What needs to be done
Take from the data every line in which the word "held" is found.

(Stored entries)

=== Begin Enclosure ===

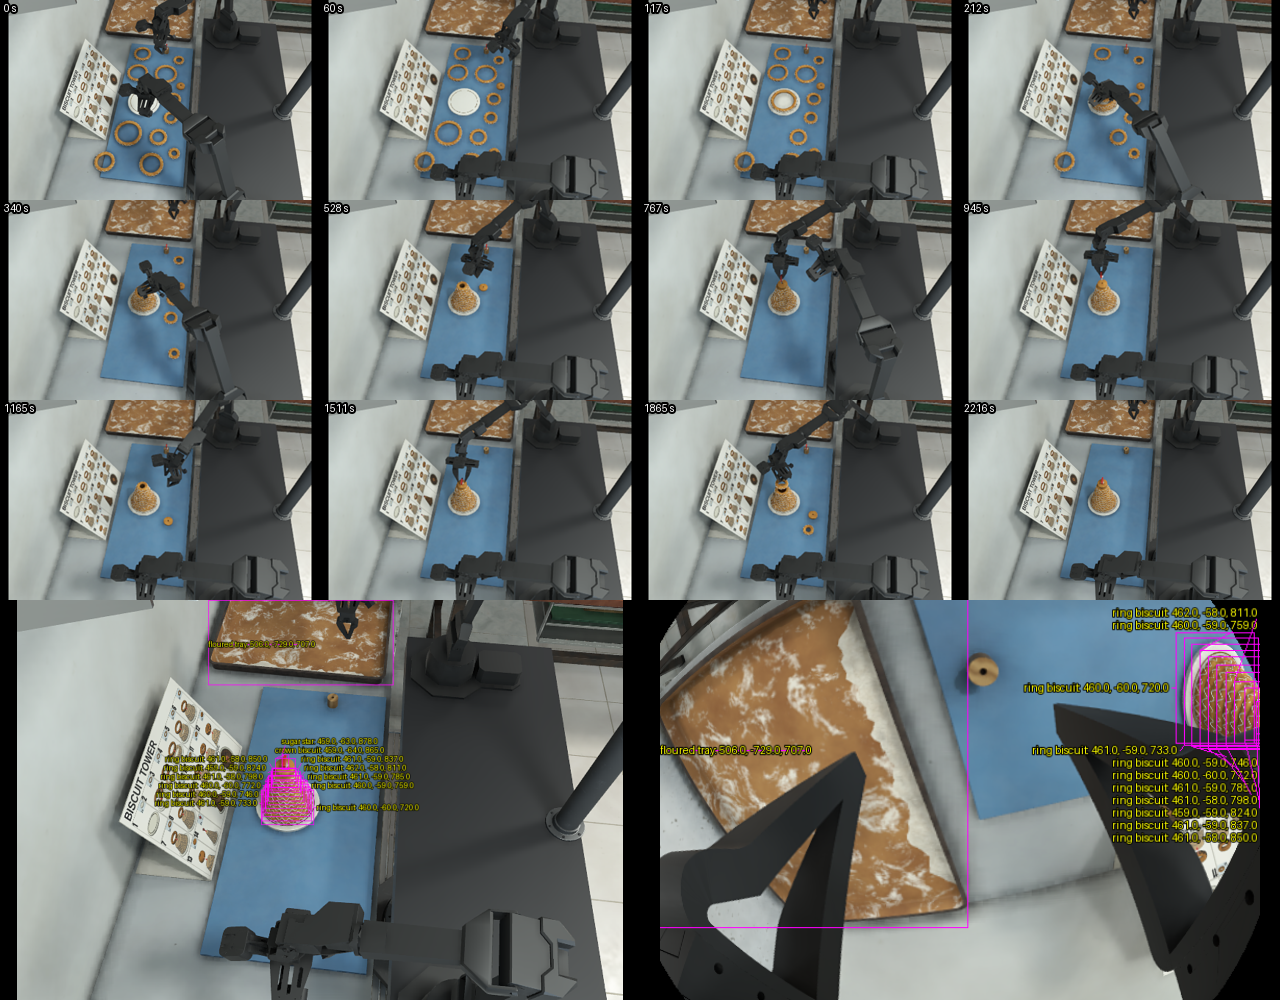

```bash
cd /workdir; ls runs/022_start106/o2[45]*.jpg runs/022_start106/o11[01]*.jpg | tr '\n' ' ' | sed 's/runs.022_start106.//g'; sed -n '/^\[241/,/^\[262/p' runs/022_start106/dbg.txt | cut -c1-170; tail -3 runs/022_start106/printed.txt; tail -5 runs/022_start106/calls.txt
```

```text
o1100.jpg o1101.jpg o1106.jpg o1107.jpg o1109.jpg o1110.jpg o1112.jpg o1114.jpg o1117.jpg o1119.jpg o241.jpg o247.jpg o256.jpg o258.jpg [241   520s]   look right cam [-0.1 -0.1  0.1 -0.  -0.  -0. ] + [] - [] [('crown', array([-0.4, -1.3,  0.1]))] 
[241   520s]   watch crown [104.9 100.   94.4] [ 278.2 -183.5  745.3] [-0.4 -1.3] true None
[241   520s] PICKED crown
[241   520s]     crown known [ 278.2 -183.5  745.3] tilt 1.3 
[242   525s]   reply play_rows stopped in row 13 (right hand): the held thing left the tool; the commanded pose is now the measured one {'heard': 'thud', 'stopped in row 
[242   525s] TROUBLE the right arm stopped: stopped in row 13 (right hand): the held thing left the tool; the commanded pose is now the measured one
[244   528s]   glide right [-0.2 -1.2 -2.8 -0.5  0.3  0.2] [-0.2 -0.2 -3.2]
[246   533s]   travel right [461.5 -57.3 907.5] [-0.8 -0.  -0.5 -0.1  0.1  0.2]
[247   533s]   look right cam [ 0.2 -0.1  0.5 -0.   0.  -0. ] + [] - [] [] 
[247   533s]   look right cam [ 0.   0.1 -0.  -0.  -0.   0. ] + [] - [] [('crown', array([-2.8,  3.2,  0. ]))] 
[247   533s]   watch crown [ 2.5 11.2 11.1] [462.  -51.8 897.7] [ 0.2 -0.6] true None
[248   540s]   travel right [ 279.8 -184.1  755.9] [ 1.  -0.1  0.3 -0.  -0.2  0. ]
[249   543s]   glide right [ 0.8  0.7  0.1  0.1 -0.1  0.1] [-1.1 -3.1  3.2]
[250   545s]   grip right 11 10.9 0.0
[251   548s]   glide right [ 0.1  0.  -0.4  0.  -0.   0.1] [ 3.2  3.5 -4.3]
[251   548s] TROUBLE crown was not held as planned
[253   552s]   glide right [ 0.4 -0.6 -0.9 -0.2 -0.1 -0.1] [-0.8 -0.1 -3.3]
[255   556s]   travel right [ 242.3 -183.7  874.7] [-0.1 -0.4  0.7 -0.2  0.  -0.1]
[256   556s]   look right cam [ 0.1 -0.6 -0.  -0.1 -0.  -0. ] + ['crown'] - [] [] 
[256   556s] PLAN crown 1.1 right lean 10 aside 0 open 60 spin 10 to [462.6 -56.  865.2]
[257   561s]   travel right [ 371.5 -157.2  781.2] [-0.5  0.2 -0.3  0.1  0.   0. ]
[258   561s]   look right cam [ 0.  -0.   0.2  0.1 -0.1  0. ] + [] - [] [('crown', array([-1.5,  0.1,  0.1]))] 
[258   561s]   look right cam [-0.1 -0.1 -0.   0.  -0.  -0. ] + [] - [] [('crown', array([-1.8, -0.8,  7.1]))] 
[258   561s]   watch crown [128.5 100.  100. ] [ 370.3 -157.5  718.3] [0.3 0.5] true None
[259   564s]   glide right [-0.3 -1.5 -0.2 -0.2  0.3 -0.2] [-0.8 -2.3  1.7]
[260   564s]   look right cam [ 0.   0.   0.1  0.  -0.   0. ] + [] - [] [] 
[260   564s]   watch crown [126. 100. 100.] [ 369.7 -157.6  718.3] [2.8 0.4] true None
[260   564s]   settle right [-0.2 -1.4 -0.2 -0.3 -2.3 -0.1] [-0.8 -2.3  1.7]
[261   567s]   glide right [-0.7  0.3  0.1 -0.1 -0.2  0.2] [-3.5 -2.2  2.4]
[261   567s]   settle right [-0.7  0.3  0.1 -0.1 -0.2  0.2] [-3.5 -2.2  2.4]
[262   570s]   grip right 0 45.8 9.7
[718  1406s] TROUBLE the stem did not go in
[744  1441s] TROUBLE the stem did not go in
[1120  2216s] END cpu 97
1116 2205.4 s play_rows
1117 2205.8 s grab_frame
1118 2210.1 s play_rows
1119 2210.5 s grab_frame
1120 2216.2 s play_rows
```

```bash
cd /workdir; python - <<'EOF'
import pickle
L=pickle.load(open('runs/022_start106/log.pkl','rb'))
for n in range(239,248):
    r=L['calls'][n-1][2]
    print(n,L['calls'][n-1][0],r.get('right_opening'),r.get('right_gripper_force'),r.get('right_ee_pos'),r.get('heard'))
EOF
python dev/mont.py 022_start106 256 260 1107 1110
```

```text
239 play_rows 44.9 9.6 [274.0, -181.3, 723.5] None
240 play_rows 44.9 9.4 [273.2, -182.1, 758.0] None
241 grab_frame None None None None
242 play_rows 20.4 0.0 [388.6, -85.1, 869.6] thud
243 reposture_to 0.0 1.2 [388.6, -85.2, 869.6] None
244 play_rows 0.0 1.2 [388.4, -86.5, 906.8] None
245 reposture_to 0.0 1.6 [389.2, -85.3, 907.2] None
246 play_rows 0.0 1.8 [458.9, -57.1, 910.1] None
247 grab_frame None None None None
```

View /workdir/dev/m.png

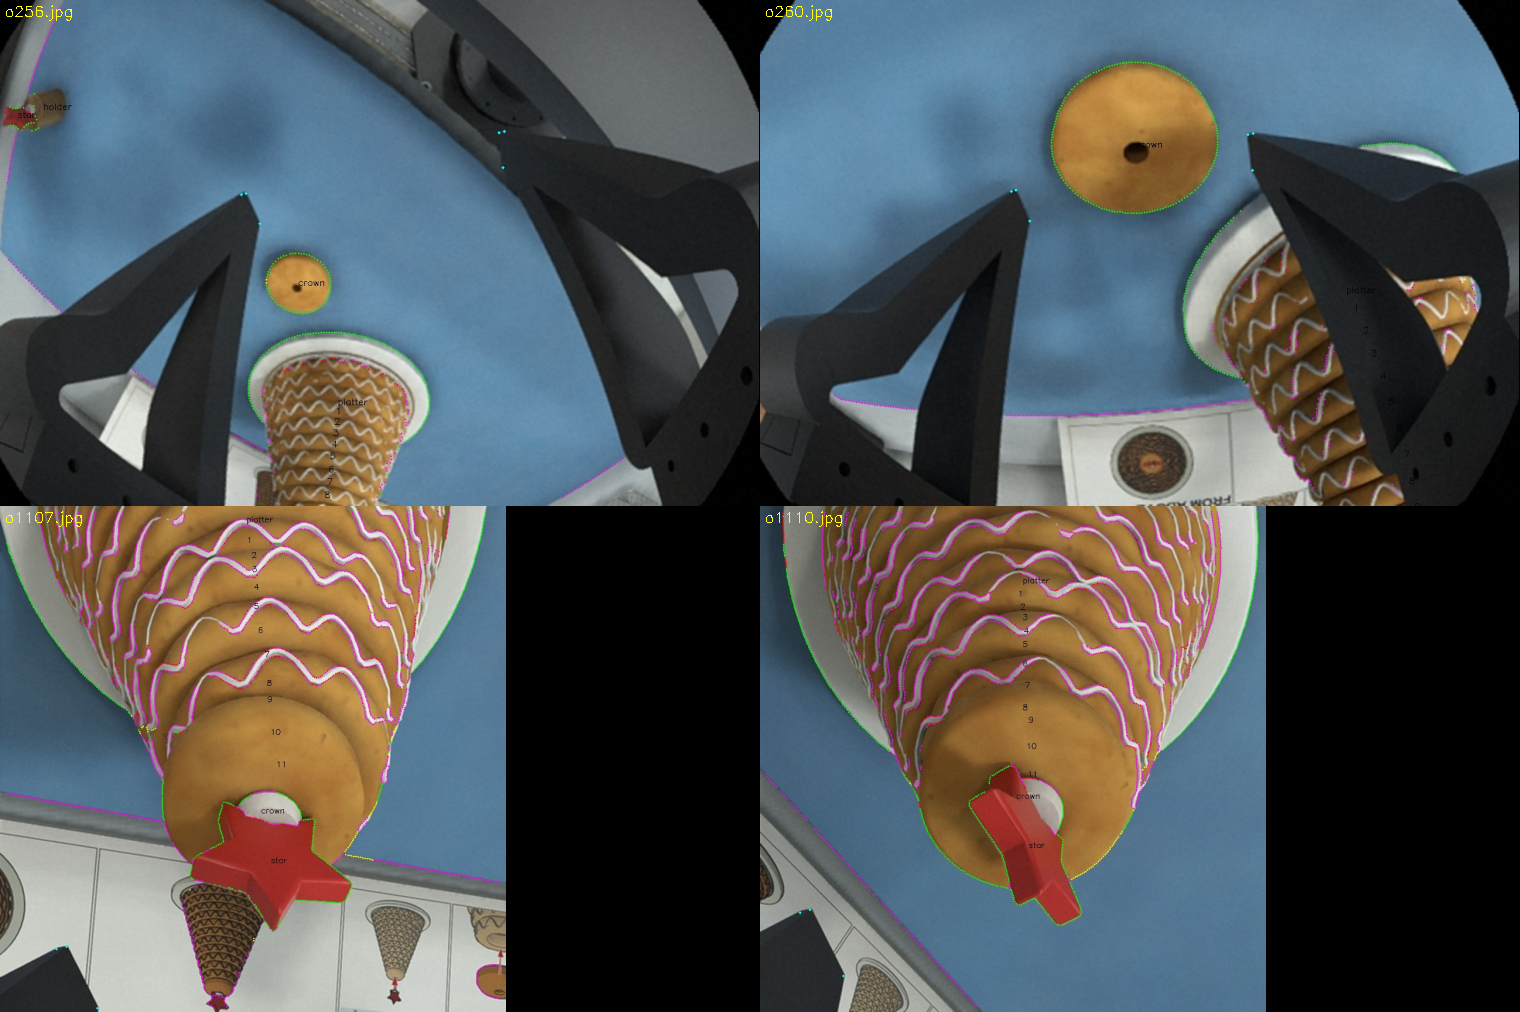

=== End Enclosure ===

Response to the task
[242   525s]   reply play_rows stopped in row 13 (right hand): the held thing left the tool; the commanded pose is now the measured one {'heard': 'thud', 'stopped in row 
[242   525s] TROUBLE the right arm stopped: stopped in row 13 (right hand): the held thing left the tool; the commanded pose is now the measured one
[251   548s] TROUBLE crown was not held as planned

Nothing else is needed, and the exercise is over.